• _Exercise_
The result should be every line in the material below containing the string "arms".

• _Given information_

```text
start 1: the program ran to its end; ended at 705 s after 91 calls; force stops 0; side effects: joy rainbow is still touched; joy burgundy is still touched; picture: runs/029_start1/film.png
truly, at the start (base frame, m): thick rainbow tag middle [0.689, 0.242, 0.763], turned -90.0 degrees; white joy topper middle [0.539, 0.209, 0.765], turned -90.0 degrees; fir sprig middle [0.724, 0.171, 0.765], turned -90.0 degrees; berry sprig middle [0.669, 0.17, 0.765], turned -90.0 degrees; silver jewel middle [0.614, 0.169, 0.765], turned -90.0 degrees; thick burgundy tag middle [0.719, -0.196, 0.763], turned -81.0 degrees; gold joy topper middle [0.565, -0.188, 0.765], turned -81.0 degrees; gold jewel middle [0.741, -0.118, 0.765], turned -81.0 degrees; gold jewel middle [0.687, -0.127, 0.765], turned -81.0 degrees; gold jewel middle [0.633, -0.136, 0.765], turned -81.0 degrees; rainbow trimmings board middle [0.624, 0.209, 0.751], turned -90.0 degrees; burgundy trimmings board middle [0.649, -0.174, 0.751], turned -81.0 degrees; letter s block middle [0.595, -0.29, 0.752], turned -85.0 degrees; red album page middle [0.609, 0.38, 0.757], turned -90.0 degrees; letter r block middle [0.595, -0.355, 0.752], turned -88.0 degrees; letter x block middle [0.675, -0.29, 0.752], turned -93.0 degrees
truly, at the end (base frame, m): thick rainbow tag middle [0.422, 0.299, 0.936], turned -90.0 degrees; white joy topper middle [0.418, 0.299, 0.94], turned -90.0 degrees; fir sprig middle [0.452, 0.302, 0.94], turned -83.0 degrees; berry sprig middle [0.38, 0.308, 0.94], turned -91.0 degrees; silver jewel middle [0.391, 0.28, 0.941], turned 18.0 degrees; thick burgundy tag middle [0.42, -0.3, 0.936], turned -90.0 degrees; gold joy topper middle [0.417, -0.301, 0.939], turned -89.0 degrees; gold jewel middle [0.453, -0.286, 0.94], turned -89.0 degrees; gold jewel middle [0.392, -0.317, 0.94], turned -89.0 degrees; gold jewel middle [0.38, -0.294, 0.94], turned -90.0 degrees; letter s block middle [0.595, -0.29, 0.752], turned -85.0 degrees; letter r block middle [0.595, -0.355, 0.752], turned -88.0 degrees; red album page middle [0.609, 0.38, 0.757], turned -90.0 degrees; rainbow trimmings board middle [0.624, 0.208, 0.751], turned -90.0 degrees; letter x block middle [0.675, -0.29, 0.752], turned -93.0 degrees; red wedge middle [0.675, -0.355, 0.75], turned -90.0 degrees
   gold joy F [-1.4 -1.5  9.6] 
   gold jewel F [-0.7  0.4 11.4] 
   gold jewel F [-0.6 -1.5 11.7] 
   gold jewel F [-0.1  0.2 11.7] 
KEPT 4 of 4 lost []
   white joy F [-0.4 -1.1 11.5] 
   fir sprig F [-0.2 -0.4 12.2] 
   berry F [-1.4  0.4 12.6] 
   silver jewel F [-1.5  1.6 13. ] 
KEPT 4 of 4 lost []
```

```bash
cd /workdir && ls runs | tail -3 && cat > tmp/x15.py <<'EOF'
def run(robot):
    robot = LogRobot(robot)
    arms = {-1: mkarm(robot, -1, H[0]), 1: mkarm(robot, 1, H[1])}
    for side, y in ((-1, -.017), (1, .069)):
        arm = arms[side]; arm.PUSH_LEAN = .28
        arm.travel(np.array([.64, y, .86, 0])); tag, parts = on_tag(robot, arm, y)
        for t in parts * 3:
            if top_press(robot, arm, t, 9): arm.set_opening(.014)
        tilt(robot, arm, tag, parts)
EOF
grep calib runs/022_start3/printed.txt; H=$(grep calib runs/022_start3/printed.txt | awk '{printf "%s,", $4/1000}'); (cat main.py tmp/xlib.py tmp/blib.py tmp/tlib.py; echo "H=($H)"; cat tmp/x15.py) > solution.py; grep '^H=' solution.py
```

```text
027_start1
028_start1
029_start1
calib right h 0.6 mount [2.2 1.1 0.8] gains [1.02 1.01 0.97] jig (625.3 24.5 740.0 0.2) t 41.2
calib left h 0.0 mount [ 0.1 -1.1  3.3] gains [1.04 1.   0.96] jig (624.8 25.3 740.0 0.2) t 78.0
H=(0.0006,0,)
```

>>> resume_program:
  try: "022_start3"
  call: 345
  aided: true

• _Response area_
    arms = {-1: mkarm(robot, -1, H[0]), 1: mkarm(robot, 1, H[1])}
        arm = arms[side]; arm.PUSH_LEAN = .28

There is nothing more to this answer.